Derzeit kann der Bedarf nach Gips für Bauzwecke vollständig durch Gips aus der Rauchgasentschwefelung großer Kraftwerke gedeckt werden. An Kraftwerken in den neuen Bundesländern befinden sich derzeit riesige Halden sog. REA-Gips.

Der Bund Naturschutz hat in einem Schreiben an die Regierung Mittelfranken und das Bergamt Nordbayern angeboten, die Fläche als Erweiterung für das Naturschutzgebiet "Sieben Buckel" anzukaufen und damit der Nachwelt ein besonderes Kleinod zu sichern.

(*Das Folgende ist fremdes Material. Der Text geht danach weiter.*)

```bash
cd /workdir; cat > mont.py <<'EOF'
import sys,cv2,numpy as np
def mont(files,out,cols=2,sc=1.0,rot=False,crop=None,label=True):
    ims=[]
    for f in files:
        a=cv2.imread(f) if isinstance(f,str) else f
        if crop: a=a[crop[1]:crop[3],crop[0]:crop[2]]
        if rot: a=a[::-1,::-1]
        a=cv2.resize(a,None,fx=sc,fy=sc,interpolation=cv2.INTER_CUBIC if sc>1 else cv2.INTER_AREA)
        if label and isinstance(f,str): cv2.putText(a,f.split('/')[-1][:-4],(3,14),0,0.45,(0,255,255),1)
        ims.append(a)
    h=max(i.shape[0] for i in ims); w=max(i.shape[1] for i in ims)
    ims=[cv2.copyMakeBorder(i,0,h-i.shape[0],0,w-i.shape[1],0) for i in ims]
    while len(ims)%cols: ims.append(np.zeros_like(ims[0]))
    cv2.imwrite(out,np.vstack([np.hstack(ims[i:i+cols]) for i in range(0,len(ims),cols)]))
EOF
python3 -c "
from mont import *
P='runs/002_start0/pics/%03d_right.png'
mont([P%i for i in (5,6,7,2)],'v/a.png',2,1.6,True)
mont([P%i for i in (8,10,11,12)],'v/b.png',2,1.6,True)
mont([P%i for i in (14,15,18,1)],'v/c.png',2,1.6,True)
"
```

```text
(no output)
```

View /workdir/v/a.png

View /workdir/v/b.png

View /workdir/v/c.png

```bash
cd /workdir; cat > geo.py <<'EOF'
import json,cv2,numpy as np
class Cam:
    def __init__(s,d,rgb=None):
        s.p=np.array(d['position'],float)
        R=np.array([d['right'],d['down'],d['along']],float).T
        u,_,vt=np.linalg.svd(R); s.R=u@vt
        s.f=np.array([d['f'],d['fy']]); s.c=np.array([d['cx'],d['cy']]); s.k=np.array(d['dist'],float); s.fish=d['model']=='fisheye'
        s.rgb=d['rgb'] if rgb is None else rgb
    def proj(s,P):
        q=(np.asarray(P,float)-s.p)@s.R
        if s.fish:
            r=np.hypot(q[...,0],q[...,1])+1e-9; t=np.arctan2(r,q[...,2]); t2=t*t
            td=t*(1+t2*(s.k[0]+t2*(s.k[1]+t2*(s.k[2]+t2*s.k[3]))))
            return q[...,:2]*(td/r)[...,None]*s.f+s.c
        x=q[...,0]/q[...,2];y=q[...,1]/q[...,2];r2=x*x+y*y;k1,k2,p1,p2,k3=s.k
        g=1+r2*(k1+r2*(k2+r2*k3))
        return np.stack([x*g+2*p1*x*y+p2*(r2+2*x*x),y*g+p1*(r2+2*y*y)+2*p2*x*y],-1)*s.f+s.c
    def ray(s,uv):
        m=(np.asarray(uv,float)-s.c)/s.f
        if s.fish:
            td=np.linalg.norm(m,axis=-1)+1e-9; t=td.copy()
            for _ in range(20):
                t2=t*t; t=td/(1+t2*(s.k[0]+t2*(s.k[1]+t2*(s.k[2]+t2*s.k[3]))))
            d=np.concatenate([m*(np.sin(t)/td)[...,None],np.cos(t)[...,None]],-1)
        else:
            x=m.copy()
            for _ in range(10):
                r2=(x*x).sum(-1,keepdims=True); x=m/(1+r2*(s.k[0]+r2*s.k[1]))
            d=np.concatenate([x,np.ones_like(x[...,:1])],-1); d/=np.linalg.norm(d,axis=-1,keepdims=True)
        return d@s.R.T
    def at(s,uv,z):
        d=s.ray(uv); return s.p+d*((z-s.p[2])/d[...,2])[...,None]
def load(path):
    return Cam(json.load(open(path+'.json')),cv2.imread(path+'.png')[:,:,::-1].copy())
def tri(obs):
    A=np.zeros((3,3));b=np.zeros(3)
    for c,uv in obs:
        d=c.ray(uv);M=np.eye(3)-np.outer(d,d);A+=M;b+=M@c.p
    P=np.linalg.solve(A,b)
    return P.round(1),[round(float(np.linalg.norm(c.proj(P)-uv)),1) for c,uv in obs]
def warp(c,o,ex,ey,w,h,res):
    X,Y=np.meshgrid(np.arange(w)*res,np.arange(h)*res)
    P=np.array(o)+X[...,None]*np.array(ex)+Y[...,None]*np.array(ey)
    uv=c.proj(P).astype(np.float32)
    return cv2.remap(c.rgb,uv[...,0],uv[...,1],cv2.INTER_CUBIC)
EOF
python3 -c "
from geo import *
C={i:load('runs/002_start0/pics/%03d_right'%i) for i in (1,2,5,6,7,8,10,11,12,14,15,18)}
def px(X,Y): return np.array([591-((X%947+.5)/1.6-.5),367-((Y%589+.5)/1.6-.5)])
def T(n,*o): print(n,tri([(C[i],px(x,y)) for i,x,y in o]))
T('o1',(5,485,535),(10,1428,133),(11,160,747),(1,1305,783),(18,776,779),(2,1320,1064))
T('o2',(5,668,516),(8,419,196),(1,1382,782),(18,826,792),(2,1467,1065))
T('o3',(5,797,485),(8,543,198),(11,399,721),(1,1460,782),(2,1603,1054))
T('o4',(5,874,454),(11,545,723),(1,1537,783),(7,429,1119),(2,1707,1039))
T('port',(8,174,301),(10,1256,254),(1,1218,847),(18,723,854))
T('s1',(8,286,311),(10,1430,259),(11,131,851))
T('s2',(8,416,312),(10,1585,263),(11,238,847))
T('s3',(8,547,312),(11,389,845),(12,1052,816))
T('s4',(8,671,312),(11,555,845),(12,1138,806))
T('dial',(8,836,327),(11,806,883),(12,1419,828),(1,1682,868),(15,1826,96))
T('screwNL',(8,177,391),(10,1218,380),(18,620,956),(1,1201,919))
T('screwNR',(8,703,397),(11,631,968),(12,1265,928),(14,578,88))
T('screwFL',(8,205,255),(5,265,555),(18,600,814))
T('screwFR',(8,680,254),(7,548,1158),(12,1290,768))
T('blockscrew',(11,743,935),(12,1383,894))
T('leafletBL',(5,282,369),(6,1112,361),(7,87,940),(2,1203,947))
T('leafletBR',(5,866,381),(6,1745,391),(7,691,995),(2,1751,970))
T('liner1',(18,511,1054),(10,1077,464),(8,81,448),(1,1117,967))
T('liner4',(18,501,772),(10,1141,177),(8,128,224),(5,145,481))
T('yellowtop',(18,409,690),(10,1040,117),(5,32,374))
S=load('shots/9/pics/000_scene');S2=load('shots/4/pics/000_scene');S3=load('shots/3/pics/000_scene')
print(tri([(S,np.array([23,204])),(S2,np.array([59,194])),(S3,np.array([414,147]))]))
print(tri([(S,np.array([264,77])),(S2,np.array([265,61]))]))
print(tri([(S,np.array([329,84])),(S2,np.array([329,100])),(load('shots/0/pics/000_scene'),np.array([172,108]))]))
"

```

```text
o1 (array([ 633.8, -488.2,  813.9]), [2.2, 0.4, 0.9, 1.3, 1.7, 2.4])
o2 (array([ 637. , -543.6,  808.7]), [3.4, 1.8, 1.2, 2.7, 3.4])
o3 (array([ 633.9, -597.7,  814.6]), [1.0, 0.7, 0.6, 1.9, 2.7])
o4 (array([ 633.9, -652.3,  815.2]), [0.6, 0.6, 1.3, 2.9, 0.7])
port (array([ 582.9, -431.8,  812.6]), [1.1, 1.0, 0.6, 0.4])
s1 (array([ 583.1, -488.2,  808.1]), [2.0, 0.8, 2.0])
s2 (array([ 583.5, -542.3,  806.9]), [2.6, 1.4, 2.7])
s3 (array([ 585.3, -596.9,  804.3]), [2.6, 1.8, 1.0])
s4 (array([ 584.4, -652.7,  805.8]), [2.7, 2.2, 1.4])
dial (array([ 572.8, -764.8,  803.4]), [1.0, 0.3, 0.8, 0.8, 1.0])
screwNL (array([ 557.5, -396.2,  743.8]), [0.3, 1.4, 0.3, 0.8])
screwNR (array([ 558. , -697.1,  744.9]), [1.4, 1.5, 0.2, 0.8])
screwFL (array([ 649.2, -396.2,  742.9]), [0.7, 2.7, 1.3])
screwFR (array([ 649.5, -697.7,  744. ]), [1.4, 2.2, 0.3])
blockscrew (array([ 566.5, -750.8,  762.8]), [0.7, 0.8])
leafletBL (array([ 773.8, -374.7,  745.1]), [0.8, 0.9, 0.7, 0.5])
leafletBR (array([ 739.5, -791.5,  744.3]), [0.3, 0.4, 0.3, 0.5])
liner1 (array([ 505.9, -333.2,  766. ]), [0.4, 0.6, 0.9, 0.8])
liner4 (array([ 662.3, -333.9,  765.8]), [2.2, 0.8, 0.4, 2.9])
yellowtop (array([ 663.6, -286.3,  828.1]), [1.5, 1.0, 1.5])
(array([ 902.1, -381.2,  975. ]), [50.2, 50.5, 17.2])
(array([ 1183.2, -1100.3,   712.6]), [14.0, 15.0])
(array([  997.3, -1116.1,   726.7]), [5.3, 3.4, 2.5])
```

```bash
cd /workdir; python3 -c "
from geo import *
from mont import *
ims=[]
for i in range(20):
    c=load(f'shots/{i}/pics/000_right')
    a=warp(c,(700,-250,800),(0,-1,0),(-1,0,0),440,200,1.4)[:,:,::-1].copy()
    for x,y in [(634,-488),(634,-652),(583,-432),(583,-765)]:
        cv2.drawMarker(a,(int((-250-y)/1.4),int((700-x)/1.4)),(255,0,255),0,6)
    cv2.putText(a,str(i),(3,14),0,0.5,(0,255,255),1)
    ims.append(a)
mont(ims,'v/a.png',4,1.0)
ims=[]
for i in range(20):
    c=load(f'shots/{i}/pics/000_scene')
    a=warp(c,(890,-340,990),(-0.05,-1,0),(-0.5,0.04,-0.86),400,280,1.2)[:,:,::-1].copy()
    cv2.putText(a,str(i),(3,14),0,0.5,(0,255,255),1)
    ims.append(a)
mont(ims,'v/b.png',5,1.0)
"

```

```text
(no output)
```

Der Bund Naturschutz bittet das Verwaltungsgericht Ansbach um eine Entscheidung zugunsten unverfälschter Natur und gegen den Gipsabbau am Naturschutzgebiet. Die Fa. KNAUF wird aufgefordert, das Vorhaben an dieser Stelle fallen zu lassen und in ausgebeuteten, nicht umstrittenen Gipsbrüchen durchzuführen und die vorgesehene Fläche dem Naturschutz zur Verfügung stellen.
"Hauptbetriebsplan für die Gewinnung von Calciumsulfat im Tagebau ,Markt Nordheim', Abbaubereich ,Markt Nordheim-Südost' in der Gemarkung Markt Nordheim, Gemeinde Markt Nordheim, Landkreis Neustadt a.d. Aisch-Bad Windsheim". Unter diesem etwas sperrigen Titel hat die Firma Gebr. Knauf Westdeutsche Gipswerke, Iphofen, im Januar 2000 einen Antrag auf Genehmigung eines Gipsbruches an das Bergamt Nordbayern mit Sitz in Bayreuth gerichtet. KNAUF baut nach eigenen Angaben Kalziumsulfatlagerstätten (= Gips) in den Landkreisen Kitzingen, Neustadt/A.-Bad Windsheim, Schweinfurt und Neustadt /Saale sowie in anderen Bundesländern und im Ausland ab.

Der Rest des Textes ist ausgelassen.